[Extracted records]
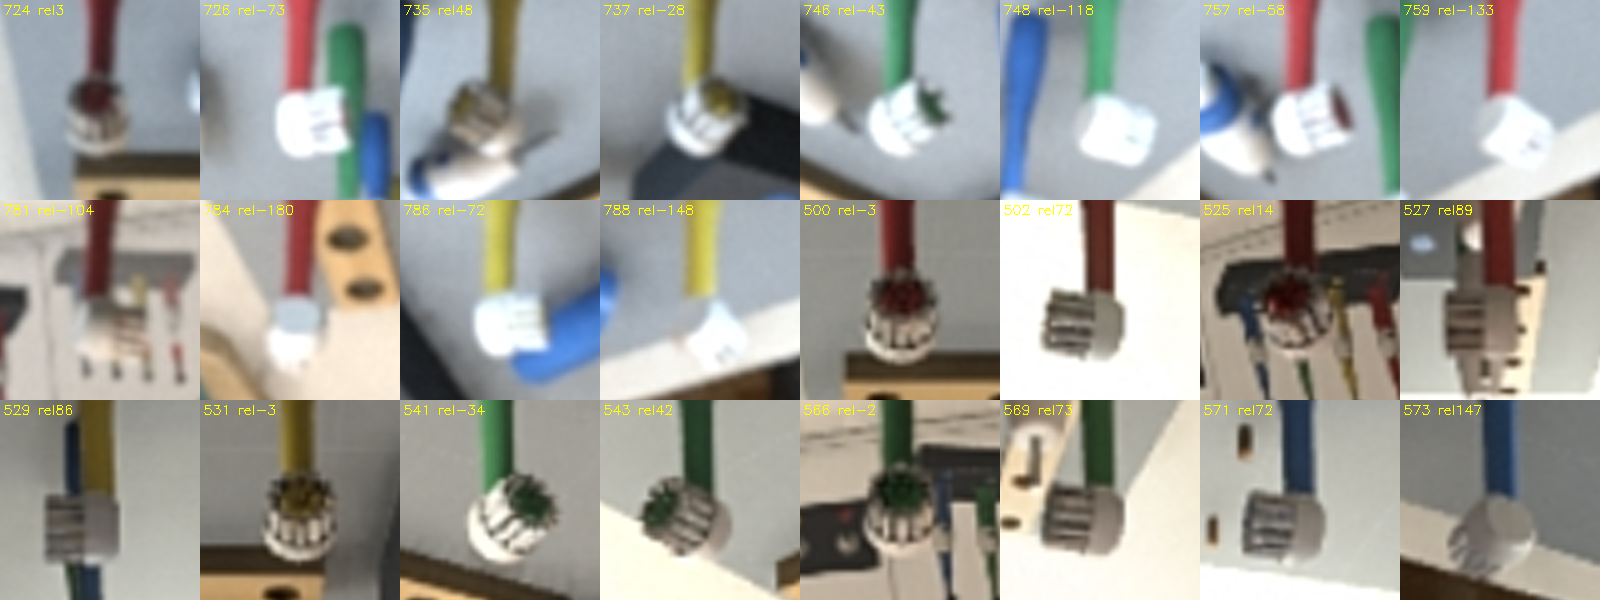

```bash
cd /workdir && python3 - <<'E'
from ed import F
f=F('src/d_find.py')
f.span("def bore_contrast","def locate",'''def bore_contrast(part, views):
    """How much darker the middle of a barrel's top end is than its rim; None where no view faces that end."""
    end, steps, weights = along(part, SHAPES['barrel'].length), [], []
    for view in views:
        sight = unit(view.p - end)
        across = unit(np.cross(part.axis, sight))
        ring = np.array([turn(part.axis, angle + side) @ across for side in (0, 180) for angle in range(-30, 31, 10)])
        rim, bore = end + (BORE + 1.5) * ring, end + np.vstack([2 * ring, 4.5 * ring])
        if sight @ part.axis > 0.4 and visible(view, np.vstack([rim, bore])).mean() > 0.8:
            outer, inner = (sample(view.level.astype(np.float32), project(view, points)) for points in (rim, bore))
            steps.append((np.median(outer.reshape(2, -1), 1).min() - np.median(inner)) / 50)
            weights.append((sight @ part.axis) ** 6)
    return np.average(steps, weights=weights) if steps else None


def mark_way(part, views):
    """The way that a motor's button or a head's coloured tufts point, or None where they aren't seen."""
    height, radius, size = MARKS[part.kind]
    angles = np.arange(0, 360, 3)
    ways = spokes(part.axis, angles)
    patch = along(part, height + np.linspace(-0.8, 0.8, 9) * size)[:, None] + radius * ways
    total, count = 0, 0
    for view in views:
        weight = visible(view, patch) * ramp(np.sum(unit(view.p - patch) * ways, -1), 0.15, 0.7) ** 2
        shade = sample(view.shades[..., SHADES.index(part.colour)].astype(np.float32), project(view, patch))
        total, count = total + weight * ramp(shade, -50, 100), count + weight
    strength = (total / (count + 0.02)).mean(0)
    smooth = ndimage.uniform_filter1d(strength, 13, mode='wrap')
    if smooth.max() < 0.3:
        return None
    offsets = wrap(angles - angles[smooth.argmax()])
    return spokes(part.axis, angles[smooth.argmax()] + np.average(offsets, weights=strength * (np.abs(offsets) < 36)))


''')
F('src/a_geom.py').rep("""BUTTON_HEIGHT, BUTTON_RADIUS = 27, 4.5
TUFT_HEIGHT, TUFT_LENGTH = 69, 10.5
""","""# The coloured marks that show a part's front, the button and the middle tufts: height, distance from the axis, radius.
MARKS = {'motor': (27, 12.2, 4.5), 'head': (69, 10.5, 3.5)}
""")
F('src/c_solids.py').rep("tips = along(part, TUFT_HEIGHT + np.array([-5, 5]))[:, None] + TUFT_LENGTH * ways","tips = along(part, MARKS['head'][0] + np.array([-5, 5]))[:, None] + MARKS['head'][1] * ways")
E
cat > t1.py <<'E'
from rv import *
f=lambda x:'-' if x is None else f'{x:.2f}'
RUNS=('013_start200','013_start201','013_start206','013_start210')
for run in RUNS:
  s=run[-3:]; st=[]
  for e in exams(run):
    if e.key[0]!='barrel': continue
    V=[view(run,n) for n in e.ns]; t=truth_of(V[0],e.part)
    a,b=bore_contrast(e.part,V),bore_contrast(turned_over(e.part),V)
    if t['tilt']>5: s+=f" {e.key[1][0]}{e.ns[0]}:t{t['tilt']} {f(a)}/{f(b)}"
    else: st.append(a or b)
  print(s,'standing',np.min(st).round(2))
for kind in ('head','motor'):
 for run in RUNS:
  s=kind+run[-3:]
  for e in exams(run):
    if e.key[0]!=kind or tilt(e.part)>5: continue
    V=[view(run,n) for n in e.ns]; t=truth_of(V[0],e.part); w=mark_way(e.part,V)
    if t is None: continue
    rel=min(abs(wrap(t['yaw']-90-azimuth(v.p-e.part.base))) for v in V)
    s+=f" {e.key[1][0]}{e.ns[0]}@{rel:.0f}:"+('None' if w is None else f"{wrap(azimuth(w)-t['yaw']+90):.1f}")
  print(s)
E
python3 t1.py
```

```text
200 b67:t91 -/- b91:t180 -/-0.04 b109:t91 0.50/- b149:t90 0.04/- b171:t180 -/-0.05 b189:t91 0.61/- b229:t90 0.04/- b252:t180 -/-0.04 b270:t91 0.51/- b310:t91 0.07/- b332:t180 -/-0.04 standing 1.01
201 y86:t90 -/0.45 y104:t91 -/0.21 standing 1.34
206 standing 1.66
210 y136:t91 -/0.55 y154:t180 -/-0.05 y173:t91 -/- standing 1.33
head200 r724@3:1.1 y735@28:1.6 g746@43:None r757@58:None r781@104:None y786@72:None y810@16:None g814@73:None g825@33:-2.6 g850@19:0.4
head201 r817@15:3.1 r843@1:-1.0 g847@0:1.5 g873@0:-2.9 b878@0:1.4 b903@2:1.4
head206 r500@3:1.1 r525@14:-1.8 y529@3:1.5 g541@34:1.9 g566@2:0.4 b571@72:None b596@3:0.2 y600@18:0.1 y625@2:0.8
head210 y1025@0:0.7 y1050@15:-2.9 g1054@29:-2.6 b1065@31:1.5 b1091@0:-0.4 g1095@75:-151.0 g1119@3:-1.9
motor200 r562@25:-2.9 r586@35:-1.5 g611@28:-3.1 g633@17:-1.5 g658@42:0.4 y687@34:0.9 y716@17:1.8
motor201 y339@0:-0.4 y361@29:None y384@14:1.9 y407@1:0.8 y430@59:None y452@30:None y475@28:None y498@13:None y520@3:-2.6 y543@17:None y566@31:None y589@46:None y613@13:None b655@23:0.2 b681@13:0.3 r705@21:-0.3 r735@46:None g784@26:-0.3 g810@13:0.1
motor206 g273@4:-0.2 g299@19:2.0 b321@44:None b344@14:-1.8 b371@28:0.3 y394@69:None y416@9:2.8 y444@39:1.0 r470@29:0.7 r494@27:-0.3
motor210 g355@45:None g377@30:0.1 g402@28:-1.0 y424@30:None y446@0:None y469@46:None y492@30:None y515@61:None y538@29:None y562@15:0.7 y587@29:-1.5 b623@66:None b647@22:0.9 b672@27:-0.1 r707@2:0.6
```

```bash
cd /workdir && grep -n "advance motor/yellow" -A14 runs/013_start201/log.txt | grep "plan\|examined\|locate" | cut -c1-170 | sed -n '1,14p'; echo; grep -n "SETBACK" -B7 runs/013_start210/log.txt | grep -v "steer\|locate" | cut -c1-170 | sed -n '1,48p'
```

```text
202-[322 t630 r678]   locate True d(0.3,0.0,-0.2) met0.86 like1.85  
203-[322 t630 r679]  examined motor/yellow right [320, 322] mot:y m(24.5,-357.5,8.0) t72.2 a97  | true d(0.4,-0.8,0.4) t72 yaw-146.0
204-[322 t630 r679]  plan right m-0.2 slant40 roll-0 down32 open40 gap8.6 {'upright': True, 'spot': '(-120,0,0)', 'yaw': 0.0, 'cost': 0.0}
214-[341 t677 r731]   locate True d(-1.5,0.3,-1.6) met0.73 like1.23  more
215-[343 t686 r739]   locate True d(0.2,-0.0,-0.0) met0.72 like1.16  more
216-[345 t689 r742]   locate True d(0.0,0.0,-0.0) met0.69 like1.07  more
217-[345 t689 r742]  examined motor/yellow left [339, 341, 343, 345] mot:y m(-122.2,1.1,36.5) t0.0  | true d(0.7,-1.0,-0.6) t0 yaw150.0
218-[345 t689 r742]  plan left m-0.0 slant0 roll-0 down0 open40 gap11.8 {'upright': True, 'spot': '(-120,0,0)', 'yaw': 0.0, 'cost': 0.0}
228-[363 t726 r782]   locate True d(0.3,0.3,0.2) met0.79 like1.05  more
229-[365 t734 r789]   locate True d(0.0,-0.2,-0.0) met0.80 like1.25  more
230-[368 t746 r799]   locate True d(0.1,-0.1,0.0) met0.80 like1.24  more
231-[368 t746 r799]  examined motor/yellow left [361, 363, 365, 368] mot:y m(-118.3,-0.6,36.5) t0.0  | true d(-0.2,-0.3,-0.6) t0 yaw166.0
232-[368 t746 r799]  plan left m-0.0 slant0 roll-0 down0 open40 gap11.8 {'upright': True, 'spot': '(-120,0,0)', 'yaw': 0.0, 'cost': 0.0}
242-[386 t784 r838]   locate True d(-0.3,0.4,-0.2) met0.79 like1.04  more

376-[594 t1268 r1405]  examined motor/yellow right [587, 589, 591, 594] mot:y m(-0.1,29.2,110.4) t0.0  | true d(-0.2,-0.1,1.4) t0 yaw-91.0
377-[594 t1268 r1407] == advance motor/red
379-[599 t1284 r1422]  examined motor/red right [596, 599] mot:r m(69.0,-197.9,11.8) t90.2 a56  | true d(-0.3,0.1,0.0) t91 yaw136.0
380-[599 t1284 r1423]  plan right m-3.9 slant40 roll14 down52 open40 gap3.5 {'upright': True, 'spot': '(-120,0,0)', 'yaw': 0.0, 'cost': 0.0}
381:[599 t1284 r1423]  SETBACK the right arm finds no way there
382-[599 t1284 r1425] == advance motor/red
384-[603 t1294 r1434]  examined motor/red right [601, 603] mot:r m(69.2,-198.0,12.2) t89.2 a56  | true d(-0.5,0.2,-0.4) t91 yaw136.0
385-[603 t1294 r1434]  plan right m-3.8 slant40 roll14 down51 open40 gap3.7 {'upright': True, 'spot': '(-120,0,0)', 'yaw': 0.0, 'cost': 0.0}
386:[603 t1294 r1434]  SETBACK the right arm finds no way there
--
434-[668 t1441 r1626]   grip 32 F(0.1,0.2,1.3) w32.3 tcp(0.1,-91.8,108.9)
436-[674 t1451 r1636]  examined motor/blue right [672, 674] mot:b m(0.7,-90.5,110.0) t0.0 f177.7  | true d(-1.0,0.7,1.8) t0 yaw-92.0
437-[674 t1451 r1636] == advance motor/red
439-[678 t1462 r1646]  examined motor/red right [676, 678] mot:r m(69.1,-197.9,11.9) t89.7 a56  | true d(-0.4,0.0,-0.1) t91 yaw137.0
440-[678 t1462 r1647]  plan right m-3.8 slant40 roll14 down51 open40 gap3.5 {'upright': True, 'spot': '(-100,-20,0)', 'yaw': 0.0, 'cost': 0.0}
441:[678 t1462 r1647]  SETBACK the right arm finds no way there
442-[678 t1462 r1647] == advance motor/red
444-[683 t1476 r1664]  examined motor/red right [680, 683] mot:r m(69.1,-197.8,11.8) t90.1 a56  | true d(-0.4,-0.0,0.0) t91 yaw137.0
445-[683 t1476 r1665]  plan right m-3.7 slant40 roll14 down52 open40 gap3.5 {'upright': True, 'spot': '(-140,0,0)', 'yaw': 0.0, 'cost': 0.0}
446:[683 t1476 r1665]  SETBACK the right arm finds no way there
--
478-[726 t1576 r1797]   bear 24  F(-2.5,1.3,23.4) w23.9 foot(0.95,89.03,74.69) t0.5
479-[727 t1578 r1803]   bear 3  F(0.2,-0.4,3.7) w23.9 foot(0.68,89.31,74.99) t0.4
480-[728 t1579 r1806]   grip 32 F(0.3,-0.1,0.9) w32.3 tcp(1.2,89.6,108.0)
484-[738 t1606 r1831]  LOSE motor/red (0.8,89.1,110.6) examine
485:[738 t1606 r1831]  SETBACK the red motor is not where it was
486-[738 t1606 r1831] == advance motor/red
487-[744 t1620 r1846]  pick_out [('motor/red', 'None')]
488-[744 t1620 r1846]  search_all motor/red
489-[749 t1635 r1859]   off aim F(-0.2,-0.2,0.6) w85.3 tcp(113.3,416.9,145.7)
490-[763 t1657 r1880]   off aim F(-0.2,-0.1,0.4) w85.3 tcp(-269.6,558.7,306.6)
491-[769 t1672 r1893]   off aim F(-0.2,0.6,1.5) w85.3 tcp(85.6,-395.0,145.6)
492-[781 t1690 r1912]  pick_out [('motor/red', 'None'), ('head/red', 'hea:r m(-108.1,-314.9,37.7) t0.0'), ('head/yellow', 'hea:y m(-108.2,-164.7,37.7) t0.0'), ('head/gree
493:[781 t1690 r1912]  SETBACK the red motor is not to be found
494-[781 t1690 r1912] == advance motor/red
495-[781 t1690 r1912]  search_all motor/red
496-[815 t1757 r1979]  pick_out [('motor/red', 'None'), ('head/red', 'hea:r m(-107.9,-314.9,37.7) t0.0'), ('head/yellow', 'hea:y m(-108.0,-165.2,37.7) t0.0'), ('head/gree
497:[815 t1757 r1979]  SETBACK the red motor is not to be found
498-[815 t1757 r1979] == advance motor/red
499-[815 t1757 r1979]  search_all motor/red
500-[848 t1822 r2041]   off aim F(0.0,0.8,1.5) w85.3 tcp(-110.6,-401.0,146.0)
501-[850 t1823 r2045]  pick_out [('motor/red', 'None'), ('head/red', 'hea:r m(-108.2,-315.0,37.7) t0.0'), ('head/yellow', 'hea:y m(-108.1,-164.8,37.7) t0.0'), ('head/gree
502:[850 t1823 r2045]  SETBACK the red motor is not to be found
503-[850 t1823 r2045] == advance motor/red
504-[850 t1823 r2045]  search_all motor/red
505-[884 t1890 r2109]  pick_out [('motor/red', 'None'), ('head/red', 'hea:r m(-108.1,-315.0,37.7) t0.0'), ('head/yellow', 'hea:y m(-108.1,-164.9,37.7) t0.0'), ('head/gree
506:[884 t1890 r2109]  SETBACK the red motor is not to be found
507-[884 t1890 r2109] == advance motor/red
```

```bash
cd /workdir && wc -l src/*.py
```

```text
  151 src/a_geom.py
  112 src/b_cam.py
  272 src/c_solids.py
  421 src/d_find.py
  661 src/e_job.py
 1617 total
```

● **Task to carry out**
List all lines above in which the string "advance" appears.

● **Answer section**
cd /workdir && grep -n "advance motor/yellow" -A14 runs/013_start201/log.txt | grep "plan\|examined\|locate" | cut -c1-170 | sed -n '1,14p'; echo; grep -n "SETBACK" -B7 runs/013_start210/log.txt | grep -v "steer\|locate" | cut -c1-170 | sed -n '1,48p'
377-[594 t1268 r1407] == advance motor/red
382-[599 t1284 r1425] == advance motor/red
437-[674 t1451 r1636] == advance motor/red
442-[678 t1462 r1647] == advance motor/red
486-[738 t1606 r1831] == advance motor/red
494-[781 t1690 r1912] == advance motor/red
498-[815 t1757 r1979] == advance motor/red
503-[850 t1823 r2045] == advance motor/red
507-[884 t1890 r2109] == advance motor/red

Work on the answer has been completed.